Question

Today i was doing code review of my teammate. It's plain old Delphi, version XE4. I detected the code like this:

cWin_CountryIdsSet: array[0..243] of integer = (499, 688, 040, ...)

It is the list of decimal IDs but one of them - 040 - looks like octal, right? I immediately told him about the problem but he answered: "No, it works like a decimal, look by yourself". And he was right! I wrote small example:

Writeln(080);
if 80 = 080 then Writeln('They are equal');
Writeln(IntToStr(080));

It displays:

80
They are equal
80 

So it means that this Embarcadero's explanation about integer constants is incorrect at the moment. Especially this sentence is wrong:

All constants with an initial zero are taken to be octal. If an octal constant contains the illegal digits 8 or 9, an error is reported. Octal constants exceeding 037777777777 are truncated.

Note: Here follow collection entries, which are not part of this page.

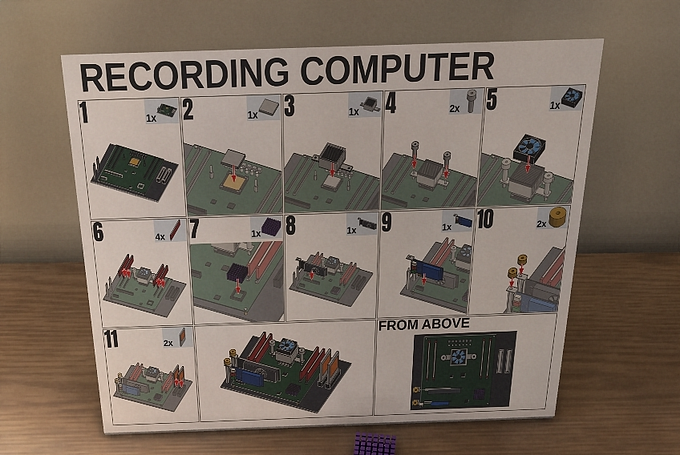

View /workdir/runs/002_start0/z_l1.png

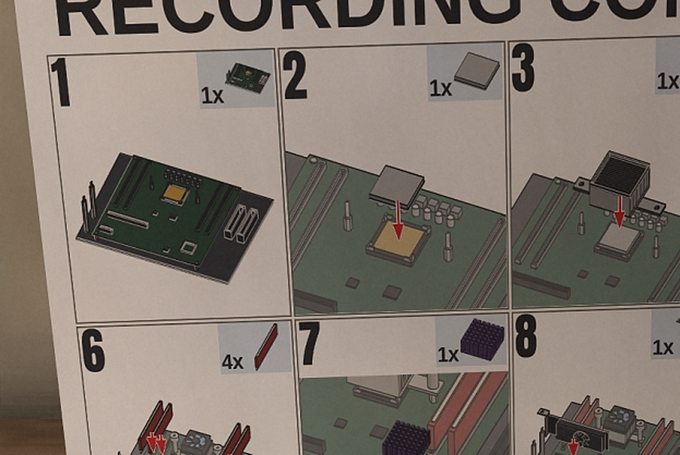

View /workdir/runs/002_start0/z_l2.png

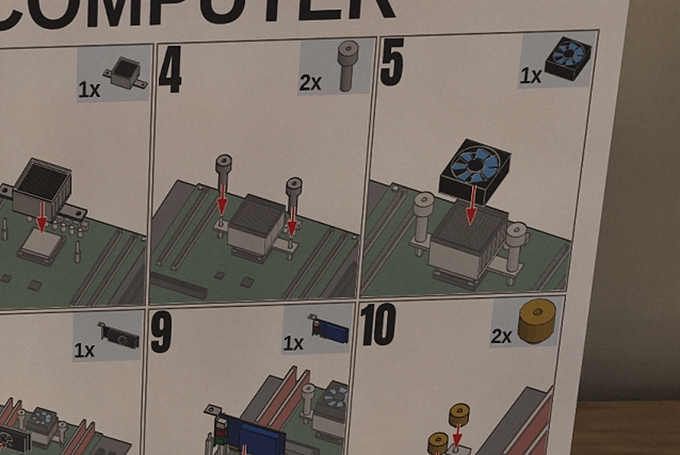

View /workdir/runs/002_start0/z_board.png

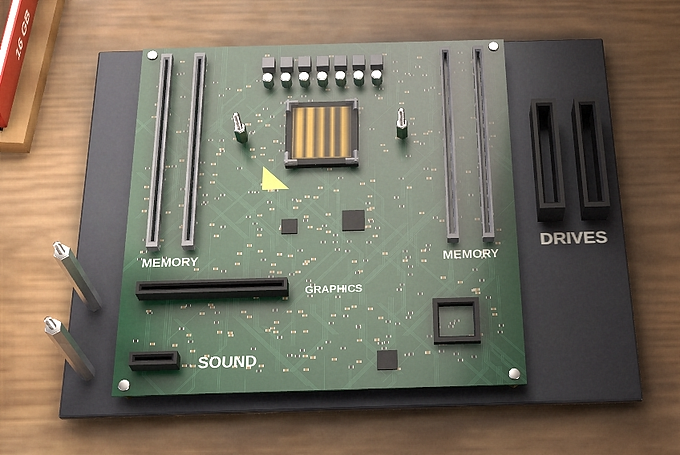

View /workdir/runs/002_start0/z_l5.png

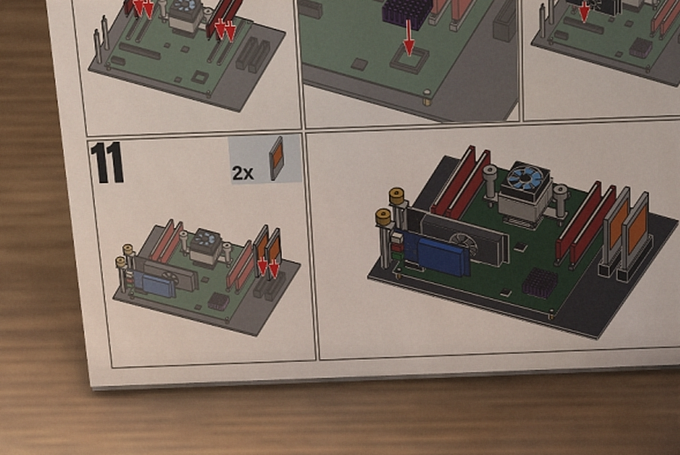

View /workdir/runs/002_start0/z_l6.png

I didn't get any error about using the digit 8 and compiler ignored leading 0. Could someone explain me please who is wrong here and how to work with octal constants in Delphi now?

Thank you by advance!

Updated: Delphi doesn't support explicit declaration of octal constant. So, it is curse of multi-language development, i disturbed my teammate wrongfully. Thank you for all the answers!

Was it helpful?

Solution

What you linked to is a C++ reference, not a Delphi reference. Delphi does not support octal literals, only Decimal and Hex literals.

OTHER TIPS

Delphi literals can be decimal or hexadecimal. There is no support for any other representation.

The documentation you refer to is for C++ rather than Delphi.